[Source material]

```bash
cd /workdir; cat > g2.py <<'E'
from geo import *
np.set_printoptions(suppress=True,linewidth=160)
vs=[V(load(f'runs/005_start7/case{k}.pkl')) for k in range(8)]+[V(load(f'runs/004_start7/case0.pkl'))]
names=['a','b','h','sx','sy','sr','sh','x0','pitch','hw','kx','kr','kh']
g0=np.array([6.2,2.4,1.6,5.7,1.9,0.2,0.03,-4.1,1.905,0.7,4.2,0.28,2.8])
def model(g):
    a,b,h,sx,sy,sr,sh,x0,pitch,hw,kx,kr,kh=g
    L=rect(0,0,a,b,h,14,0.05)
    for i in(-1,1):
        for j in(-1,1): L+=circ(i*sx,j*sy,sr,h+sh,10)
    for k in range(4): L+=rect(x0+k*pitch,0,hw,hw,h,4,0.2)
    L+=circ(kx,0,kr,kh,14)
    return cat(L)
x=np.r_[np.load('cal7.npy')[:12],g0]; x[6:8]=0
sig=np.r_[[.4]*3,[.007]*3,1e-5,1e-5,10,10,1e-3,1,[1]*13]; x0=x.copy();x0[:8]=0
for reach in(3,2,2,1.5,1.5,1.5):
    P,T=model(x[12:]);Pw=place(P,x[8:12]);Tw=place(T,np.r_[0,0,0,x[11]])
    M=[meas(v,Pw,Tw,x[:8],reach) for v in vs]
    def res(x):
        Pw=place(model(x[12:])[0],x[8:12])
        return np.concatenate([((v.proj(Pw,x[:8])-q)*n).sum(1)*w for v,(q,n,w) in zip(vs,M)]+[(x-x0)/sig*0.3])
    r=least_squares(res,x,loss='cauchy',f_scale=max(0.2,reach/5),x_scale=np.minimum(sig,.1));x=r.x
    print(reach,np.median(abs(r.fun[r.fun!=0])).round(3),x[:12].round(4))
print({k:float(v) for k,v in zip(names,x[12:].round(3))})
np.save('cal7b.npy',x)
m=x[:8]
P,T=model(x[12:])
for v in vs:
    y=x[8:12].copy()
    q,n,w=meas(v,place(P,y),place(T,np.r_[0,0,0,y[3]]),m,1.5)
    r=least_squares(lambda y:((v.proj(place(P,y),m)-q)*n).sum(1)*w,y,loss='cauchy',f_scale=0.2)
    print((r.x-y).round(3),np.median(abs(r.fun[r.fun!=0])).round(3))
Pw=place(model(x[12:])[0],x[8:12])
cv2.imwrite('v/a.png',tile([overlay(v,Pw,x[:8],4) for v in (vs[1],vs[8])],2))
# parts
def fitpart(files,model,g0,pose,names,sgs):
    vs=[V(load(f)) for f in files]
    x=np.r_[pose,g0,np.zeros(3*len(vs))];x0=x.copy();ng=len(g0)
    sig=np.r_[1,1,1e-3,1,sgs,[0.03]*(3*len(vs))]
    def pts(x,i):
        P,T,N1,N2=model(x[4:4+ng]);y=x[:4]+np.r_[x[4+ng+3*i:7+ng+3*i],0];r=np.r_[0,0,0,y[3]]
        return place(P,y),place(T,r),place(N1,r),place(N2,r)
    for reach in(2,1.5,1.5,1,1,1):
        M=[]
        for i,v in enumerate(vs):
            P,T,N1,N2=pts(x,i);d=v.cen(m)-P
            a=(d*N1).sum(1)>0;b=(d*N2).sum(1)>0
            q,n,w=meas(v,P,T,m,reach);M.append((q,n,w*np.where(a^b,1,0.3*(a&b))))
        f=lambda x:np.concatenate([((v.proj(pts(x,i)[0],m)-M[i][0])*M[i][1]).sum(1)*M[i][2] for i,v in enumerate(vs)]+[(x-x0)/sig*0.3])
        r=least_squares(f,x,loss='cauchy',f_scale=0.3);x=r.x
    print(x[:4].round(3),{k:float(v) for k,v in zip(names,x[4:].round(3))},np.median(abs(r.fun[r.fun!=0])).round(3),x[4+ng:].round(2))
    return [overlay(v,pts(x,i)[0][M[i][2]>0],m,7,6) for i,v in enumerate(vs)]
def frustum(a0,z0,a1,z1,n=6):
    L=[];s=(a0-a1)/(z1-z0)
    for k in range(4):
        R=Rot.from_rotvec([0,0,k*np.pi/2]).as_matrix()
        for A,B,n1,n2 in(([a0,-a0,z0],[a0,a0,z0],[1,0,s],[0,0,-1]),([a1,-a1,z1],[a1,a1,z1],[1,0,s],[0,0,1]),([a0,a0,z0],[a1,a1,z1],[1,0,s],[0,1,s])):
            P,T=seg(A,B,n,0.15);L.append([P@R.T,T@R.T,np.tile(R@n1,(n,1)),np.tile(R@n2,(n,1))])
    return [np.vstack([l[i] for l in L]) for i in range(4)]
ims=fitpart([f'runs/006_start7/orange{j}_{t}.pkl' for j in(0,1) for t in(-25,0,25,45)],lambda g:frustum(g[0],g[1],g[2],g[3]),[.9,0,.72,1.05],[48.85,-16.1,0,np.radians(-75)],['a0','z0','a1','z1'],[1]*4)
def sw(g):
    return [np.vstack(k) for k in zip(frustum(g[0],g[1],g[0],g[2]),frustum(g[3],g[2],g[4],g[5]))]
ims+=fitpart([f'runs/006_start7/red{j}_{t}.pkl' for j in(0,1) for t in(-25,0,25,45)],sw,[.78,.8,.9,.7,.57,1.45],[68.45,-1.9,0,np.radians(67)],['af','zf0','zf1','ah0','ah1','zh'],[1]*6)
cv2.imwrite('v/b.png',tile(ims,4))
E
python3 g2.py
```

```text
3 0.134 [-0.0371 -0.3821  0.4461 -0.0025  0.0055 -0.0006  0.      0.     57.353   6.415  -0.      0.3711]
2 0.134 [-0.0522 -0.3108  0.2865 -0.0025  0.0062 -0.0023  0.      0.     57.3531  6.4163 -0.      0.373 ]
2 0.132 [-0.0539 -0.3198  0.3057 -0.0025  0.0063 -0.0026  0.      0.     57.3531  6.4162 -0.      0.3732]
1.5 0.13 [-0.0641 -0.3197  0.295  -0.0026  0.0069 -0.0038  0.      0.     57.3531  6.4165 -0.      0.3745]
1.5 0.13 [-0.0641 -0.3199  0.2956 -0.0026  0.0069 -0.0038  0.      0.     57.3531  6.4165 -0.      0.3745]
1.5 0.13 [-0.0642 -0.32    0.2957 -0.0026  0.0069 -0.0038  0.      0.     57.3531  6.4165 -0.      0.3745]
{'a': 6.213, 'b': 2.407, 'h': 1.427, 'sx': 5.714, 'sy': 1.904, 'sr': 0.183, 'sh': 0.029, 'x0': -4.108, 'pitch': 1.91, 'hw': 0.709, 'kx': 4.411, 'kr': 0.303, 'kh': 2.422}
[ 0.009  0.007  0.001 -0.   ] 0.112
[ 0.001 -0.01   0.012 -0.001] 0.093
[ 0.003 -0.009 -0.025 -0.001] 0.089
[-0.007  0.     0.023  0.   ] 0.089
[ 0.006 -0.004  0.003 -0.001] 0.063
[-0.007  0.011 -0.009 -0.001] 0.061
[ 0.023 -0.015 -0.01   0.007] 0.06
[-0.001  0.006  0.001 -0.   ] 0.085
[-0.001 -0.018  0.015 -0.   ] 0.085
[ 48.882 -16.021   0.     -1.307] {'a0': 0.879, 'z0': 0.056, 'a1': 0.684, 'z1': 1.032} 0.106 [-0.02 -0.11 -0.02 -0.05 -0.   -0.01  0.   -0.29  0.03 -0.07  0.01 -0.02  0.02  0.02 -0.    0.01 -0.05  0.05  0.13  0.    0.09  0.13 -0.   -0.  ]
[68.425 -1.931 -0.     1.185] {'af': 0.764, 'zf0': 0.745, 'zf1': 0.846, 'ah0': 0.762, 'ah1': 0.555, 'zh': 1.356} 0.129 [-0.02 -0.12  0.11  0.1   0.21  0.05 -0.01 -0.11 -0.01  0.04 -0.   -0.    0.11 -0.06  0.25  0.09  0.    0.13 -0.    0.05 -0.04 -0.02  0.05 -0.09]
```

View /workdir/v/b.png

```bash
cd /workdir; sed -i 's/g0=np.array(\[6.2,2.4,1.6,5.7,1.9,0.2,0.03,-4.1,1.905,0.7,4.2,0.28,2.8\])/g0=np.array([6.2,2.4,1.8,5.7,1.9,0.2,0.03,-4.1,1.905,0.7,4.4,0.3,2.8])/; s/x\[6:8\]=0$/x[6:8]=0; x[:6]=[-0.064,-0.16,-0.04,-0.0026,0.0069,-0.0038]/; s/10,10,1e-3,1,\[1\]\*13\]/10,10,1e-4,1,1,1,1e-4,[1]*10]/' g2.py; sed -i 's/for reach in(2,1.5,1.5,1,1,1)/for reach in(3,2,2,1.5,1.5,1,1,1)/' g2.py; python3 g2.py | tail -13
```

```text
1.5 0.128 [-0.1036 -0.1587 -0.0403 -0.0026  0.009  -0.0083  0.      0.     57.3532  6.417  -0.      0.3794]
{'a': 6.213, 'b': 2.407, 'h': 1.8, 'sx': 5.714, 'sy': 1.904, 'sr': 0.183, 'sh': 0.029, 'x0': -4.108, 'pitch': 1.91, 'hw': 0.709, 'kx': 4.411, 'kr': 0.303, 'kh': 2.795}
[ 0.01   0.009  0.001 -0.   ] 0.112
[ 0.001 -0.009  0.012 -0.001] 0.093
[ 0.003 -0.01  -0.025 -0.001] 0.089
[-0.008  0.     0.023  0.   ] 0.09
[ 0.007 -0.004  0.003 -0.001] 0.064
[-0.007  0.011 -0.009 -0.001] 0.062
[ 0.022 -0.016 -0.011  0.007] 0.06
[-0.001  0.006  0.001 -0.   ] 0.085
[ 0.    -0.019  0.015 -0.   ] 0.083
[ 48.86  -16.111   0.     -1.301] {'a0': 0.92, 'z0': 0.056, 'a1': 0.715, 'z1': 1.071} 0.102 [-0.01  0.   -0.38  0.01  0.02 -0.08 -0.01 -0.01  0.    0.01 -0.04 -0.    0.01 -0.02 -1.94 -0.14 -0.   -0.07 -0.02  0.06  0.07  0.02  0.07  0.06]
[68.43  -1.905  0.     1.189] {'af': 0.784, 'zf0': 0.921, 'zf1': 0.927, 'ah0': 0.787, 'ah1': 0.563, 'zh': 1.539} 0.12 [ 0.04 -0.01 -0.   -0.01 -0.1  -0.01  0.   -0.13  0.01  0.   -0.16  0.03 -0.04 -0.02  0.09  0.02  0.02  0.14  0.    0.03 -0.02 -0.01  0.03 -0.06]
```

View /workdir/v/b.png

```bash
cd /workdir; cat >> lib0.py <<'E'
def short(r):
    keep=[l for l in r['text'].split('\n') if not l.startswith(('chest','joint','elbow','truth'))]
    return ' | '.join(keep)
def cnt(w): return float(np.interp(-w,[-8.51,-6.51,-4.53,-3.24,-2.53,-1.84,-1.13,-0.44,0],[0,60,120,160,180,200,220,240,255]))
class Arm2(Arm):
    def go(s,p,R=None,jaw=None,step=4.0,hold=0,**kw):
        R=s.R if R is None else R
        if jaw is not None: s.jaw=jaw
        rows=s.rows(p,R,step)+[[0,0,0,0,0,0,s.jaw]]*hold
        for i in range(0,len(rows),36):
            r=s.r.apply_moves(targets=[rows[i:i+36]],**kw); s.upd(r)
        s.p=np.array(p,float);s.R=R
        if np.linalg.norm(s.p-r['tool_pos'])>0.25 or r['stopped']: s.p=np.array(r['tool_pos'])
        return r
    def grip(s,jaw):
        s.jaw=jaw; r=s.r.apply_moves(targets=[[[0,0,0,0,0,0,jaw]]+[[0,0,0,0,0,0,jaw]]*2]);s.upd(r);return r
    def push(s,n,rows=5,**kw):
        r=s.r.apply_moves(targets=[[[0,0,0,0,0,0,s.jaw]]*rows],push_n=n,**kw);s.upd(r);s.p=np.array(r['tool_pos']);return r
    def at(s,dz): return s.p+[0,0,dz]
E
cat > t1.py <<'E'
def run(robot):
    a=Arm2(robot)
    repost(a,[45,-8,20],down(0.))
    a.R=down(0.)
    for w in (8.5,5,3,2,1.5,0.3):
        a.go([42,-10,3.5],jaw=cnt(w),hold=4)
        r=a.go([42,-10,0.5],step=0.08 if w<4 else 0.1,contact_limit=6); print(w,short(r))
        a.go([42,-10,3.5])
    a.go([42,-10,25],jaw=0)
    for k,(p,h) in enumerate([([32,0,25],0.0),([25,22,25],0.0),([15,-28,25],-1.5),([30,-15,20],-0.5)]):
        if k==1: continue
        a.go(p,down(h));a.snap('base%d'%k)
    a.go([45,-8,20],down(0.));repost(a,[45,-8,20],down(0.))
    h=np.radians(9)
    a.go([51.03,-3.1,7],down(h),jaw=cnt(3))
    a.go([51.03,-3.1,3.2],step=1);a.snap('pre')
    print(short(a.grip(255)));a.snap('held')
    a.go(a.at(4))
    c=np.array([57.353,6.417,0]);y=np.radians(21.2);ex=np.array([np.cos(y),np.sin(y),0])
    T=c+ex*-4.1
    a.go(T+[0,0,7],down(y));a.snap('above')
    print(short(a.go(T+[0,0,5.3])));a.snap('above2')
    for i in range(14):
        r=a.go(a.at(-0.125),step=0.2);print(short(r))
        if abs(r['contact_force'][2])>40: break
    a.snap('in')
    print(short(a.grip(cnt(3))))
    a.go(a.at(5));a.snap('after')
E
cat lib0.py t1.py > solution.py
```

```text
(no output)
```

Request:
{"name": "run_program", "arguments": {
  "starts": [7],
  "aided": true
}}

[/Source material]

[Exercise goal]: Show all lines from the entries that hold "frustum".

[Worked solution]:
def frustum(a0,z0,a1,z1,n=6):
ims=fitpart([f'runs/006_start7/orange{j}_{t}.pkl' for j in(0,1) for t in(-25,0,25,45)],lambda g:frustum(g[0],g[1],g[2],g[3]),[.9,0,.72,1.05],[48.85,-16.1,0,np.radians(-75)],['a0','z0','a1','z1'],[1]*4)
    return [np.vstack(k) for k in zip(frustum(g[0],g[1],g[0],g[2]),frustum(g[3],g[2],g[4],g[5]))]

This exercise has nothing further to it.